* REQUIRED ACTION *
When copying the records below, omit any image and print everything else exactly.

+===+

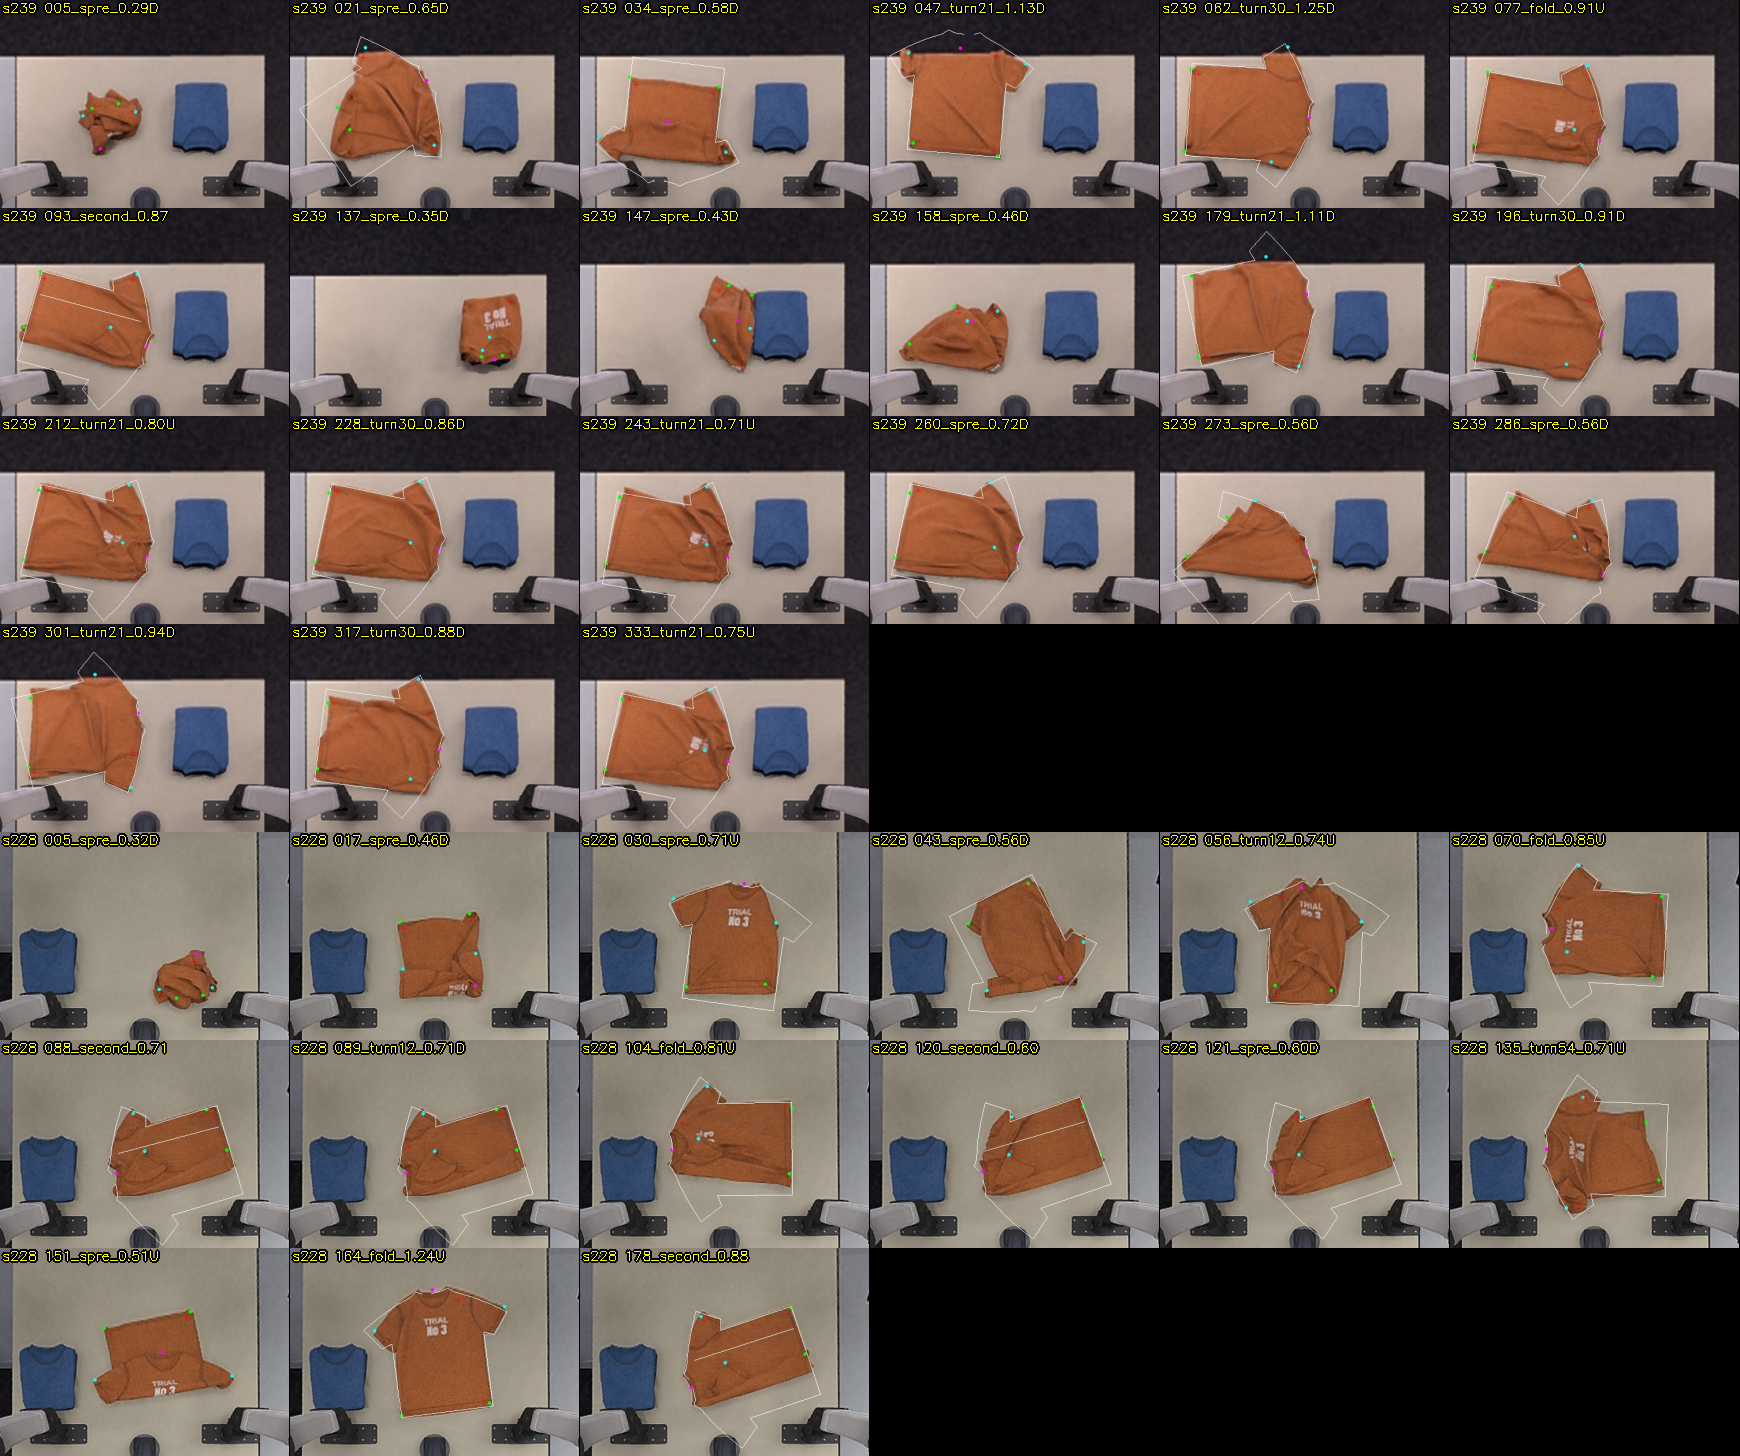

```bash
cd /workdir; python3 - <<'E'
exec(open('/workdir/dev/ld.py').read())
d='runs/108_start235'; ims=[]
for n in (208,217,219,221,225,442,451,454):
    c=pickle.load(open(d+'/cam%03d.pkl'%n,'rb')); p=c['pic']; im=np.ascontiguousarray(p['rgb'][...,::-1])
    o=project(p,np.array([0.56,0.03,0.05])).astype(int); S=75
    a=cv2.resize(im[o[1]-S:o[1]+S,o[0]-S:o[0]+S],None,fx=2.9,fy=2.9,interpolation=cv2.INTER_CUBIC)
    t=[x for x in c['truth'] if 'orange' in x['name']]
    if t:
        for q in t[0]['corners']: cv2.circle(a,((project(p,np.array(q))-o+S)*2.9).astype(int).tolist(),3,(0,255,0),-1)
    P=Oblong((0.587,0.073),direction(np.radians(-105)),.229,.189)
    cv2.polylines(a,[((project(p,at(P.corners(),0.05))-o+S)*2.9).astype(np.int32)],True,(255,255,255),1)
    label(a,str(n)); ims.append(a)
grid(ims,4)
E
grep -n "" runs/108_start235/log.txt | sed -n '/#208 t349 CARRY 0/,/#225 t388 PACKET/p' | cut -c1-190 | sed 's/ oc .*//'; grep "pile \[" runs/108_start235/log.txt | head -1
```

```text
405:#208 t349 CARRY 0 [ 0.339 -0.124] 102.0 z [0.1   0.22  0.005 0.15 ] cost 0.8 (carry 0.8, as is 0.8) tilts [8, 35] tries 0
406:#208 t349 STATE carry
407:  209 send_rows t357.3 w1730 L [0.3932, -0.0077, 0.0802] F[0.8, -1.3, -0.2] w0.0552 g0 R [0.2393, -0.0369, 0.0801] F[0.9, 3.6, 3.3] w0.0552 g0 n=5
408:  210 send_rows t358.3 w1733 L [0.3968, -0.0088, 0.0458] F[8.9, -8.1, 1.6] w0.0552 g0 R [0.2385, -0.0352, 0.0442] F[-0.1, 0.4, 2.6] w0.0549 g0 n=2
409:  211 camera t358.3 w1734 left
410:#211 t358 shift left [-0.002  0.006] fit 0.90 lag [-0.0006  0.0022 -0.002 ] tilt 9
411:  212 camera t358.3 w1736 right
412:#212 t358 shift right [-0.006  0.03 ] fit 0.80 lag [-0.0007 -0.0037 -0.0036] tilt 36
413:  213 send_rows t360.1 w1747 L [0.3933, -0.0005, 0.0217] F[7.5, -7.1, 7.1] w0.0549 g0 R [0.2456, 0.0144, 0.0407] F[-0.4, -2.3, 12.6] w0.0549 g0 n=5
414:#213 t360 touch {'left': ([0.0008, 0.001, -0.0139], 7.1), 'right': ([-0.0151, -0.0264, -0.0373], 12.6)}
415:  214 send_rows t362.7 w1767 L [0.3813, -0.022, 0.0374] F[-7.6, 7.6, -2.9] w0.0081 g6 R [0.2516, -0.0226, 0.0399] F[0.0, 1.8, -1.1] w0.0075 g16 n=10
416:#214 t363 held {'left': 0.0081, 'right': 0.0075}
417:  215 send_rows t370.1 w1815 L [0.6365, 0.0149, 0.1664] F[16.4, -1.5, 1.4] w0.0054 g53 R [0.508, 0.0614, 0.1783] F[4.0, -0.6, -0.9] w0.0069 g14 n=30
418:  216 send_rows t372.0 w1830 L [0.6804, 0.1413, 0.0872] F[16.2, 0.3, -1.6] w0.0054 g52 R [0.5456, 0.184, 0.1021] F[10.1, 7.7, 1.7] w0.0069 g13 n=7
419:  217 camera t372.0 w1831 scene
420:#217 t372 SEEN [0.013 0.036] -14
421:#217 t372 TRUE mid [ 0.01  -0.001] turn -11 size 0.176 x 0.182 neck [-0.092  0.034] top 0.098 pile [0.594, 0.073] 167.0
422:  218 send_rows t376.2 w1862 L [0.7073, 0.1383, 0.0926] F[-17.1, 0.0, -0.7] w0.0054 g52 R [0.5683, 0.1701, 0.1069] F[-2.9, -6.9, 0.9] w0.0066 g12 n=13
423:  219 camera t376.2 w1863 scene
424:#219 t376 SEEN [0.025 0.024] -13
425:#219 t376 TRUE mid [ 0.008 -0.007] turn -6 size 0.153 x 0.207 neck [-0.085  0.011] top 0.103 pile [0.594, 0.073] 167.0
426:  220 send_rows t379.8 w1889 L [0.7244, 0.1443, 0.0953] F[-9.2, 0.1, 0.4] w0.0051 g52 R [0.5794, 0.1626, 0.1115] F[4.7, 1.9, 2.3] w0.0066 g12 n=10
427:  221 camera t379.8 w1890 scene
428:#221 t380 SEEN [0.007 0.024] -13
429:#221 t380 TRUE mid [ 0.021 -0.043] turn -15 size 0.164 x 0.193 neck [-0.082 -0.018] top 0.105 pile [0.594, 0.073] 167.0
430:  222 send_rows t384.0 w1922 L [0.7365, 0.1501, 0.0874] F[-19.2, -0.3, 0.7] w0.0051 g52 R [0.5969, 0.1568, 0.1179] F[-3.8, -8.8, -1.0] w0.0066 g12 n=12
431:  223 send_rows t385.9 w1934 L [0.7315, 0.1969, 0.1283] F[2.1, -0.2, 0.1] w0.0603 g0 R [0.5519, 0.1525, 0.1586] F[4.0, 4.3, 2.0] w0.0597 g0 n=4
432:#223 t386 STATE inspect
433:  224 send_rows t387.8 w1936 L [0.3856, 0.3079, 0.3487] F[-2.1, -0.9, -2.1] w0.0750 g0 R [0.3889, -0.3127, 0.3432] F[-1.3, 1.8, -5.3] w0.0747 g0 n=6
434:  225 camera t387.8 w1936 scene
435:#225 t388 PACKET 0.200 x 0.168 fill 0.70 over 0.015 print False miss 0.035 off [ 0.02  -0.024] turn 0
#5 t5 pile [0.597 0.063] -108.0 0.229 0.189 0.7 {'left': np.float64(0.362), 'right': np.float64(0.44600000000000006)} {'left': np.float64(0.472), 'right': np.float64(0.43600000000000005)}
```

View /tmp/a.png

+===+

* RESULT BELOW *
```bash
cd /workdir; python3 - <<'E'
exec(open('/workdir/dev/ld.py').read())
d='runs/108_start235'; ims=[]
for n in (208,217,219,221,225,442,451,454):
    c=pickle.load(open(d+'/cam%03d.pkl'%n,'rb')); p=c['pic']; im=np.ascontiguousarray(p['rgb'][...,::-1])
    o=project(p,np.array([0.56,0.03,0.05])).astype(int); S=75
    a=cv2.resize(im[o[1]-S:o[1]+S,o[0]-S:o[0]+S],None,fx=2.9,fy=2.9,interpolation=cv2.INTER_CUBIC)
    t=[x for x in c['truth'] if 'orange' in x['name']]
    if t:
        for q in t[0]['corners']: cv2.circle(a,((project(p,np.array(q))-o+S)*2.9).astype(int).tolist(),3,(0,255,0),-1)
    P=Oblong((0.587,0.073),direction(np.radians(-105)),.229,.189)
    cv2.polylines(a,[((project(p,at(P.corners(),0.05))-o+S)*2.9).astype(np.int32)],True,(255,255,255),1)
    label(a,str(n)); ims.append(a)
grid(ims,4)
E
grep -n "" runs/108_start235/log.txt | sed -n '/#208 t349 CARRY 0/,/#225 t388 PACKET/p' | cut -c1-190 | sed 's/ oc .*//'; grep "pile \[" runs/108_start235/log.txt | head -1
```

```text
405:#208 t349 CARRY 0 [ 0.339 -0.124] 102.0 z [0.1   0.22  0.005 0.15 ] cost 0.8 (carry 0.8, as is 0.8) tilts [8, 35] tries 0
406:#208 t349 STATE carry
407:  209 send_rows t357.3 w1730 L [0.3932, -0.0077, 0.0802] F[0.8, -1.3, -0.2] w0.0552 g0 R [0.2393, -0.0369, 0.0801] F[0.9, 3.6, 3.3] w0.0552 g0 n=5
408:  210 send_rows t358.3 w1733 L [0.3968, -0.0088, 0.0458] F[8.9, -8.1, 1.6] w0.0552 g0 R [0.2385, -0.0352, 0.0442] F[-0.1, 0.4, 2.6] w0.0549 g0 n=2
409:  211 camera t358.3 w1734 left
410:#211 t358 shift left [-0.002  0.006] fit 0.90 lag [-0.0006  0.0022 -0.002 ] tilt 9
411:  212 camera t358.3 w1736 right
412:#212 t358 shift right [-0.006  0.03 ] fit 0.80 lag [-0.0007 -0.0037 -0.0036] tilt 36
413:  213 send_rows t360.1 w1747 L [0.3933, -0.0005, 0.0217] F[7.5, -7.1, 7.1] w0.0549 g0 R [0.2456, 0.0144, 0.0407] F[-0.4, -2.3, 12.6] w0.0549 g0 n=5
414:#213 t360 touch {'left': ([0.0008, 0.001, -0.0139], 7.1), 'right': ([-0.0151, -0.0264, -0.0373], 12.6)}
415:  214 send_rows t362.7 w1767 L [0.3813, -0.022, 0.0374] F[-7.6, 7.6, -2.9] w0.0081 g6 R [0.2516, -0.0226, 0.0399] F[0.0, 1.8, -1.1] w0.0075 g16 n=10
416:#214 t363 held {'left': 0.0081, 'right': 0.0075}
417:  215 send_rows t370.1 w1815 L [0.6365, 0.0149, 0.1664] F[16.4, -1.5, 1.4] w0.0054 g53 R [0.508, 0.0614, 0.1783] F[4.0, -0.6, -0.9] w0.0069 g14 n=30
418:  216 send_rows t372.0 w1830 L [0.6804, 0.1413, 0.0872] F[16.2, 0.3, -1.6] w0.0054 g52 R [0.5456, 0.184, 0.1021] F[10.1, 7.7, 1.7] w0.0069 g13 n=7
419:  217 camera t372.0 w1831 scene
420:#217 t372 SEEN [0.013 0.036] -14
421:#217 t372 TRUE mid [ 0.01  -0.001] turn -11 size 0.176 x 0.182 neck [-0.092  0.034] top 0.098 pile [0.594, 0.073] 167.0
422:  218 send_rows t376.2 w1862 L [0.7073, 0.1383, 0.0926] F[-17.1, 0.0, -0.7] w0.0054 g52 R [0.5683, 0.1701, 0.1069] F[-2.9, -6.9, 0.9] w0.0066 g12 n=13
423:  219 camera t376.2 w1863 scene
424:#219 t376 SEEN [0.025 0.024] -13
425:#219 t376 TRUE mid [ 0.008 -0.007] turn -6 size 0.153 x 0.207 neck [-0.085  0.011] top 0.103 pile [0.594, 0.073] 167.0
426:  220 send_rows t379.8 w1889 L [0.7244, 0.1443, 0.0953] F[-9.2, 0.1, 0.4] w0.0051 g52 R [0.5794, 0.1626, 0.1115] F[4.7, 1.9, 2.3] w0.0066 g12 n=10
427:  221 camera t379.8 w1890 scene
428:#221 t380 SEEN [0.007 0.024] -13
429:#221 t380 TRUE mid [ 0.021 -0.043] turn -15 size 0.164 x 0.193 neck [-0.082 -0.018] top 0.105 pile [0.594, 0.073] 167.0
430:  222 send_rows t384.0 w1922 L [0.7365, 0.1501, 0.0874] F[-19.2, -0.3, 0.7] w0.0051 g52 R [0.5969, 0.1568, 0.1179] F[-3.8, -8.8, -1.0] w0.0066 g12 n=12
431:  223 send_rows t385.9 w1934 L [0.7315, 0.1969, 0.1283] F[2.1, -0.2, 0.1] w0.0603 g0 R [0.5519, 0.1525, 0.1586] F[4.0, 4.3, 2.0] w0.0597 g0 n=4
432:#223 t386 STATE inspect
433:  224 send_rows t387.8 w1936 L [0.3856, 0.3079, 0.3487] F[-2.1, -0.9, -2.1] w0.0750 g0 R [0.3889, -0.3127, 0.3432] F[-1.3, 1.8, -5.3] w0.0747 g0 n=6
434:  225 camera t387.8 w1936 scene
435:#225 t388 PACKET 0.200 x 0.168 fill 0.70 over 0.015 print False miss 0.035 off [ 0.02  -0.024] turn 0
#5 t5 pile [0.597 0.063] -108.0 0.229 0.189 0.7 {'left': np.float64(0.362), 'right': np.float64(0.44600000000000006)} {'left': np.float64(0.472), 'right': np.float64(0.43600000000000005)}
```

View /tmp/a.png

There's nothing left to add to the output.